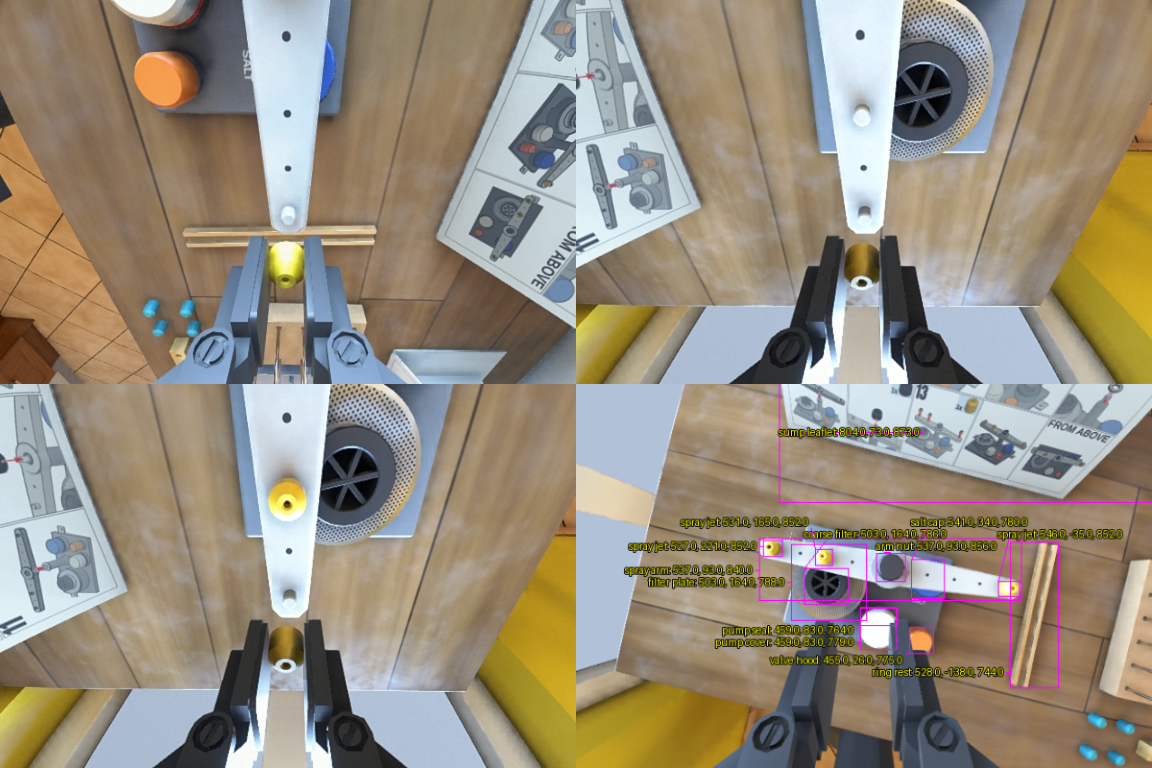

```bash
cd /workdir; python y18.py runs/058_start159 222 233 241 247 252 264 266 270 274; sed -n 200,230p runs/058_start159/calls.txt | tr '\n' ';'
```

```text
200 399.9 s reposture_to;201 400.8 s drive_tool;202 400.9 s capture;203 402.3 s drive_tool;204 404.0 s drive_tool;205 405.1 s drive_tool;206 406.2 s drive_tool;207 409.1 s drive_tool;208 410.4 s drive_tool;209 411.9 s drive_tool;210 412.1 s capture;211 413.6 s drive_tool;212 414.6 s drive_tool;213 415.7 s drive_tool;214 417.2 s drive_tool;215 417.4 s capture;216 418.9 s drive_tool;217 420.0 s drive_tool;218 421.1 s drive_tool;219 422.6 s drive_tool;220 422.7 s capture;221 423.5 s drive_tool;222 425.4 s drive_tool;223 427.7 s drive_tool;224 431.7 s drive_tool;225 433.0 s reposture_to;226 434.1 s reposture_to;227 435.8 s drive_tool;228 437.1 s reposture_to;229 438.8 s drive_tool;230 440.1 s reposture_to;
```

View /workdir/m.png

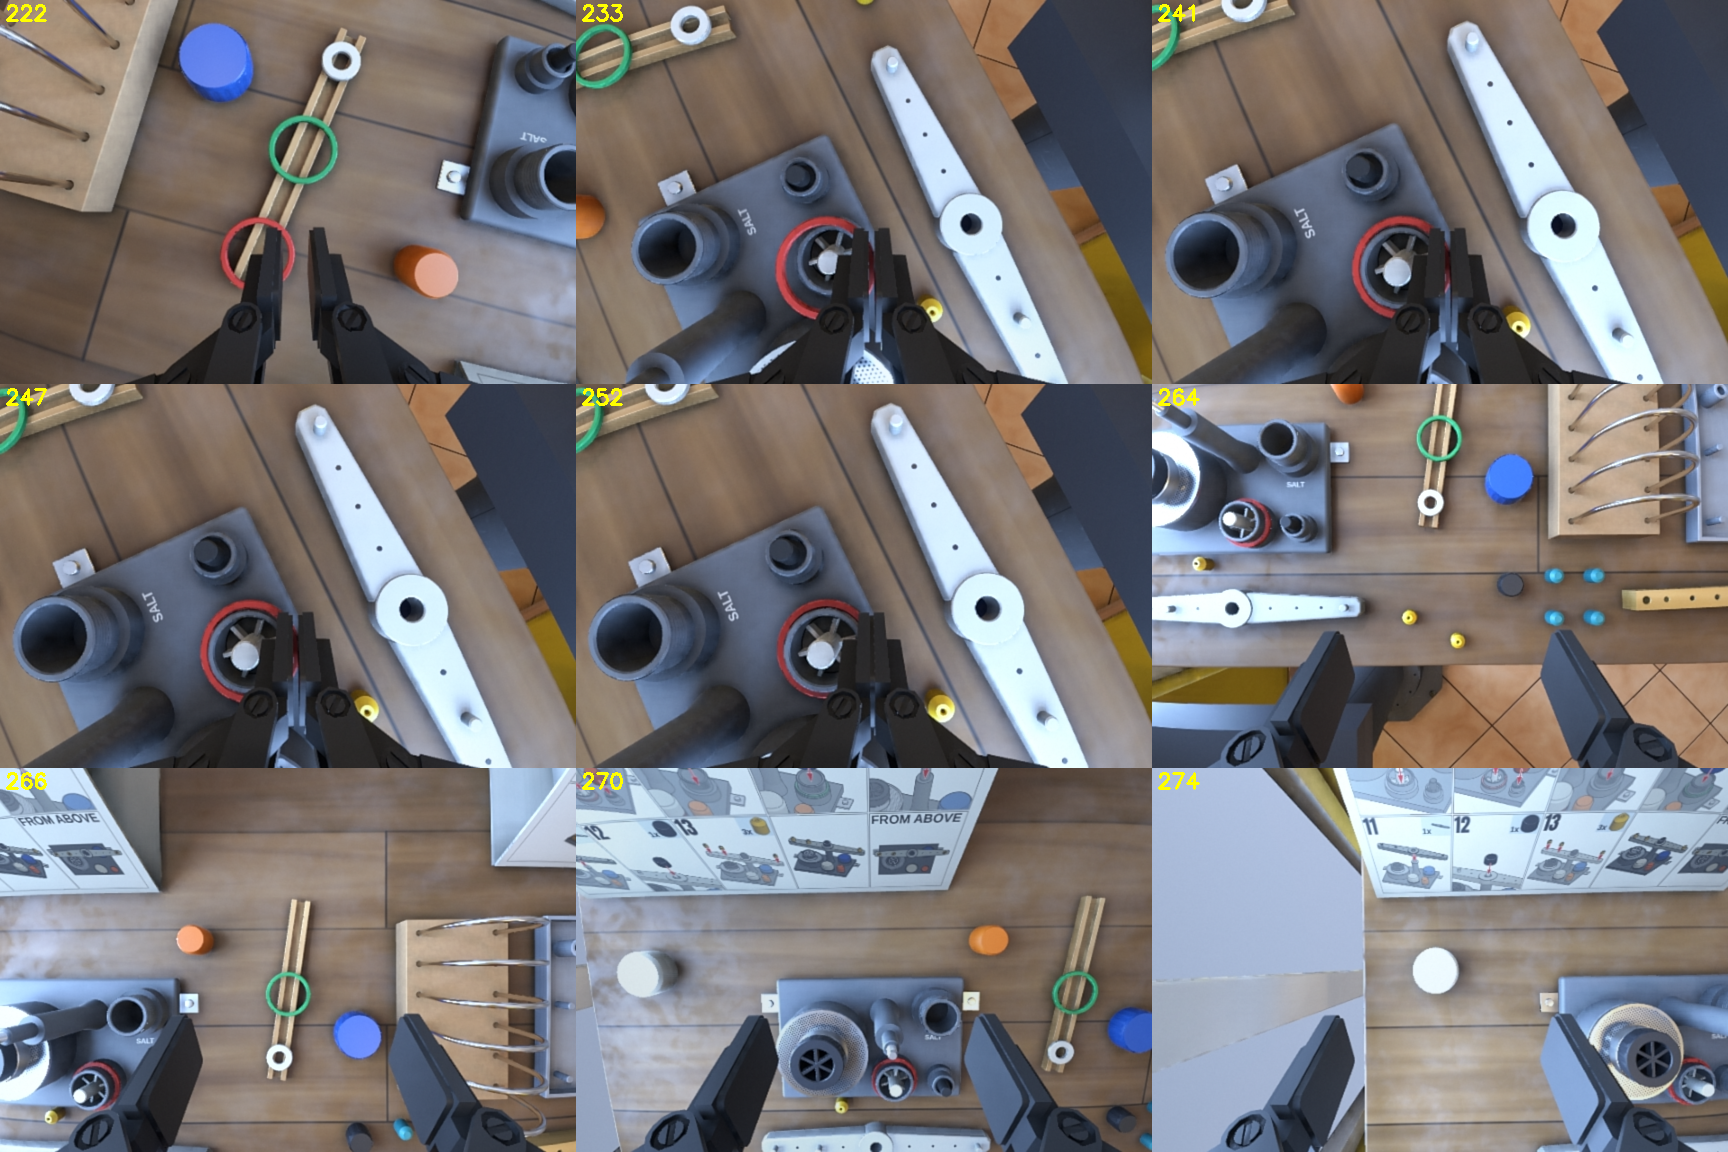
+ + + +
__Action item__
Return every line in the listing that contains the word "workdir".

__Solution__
cd /workdir; python y18.py runs/058_start159 222 233 241 247 252 264 266 270 274; sed -n 200,230p runs/058_start159/calls.txt | tr '\n' ';'
View /workdir/m.png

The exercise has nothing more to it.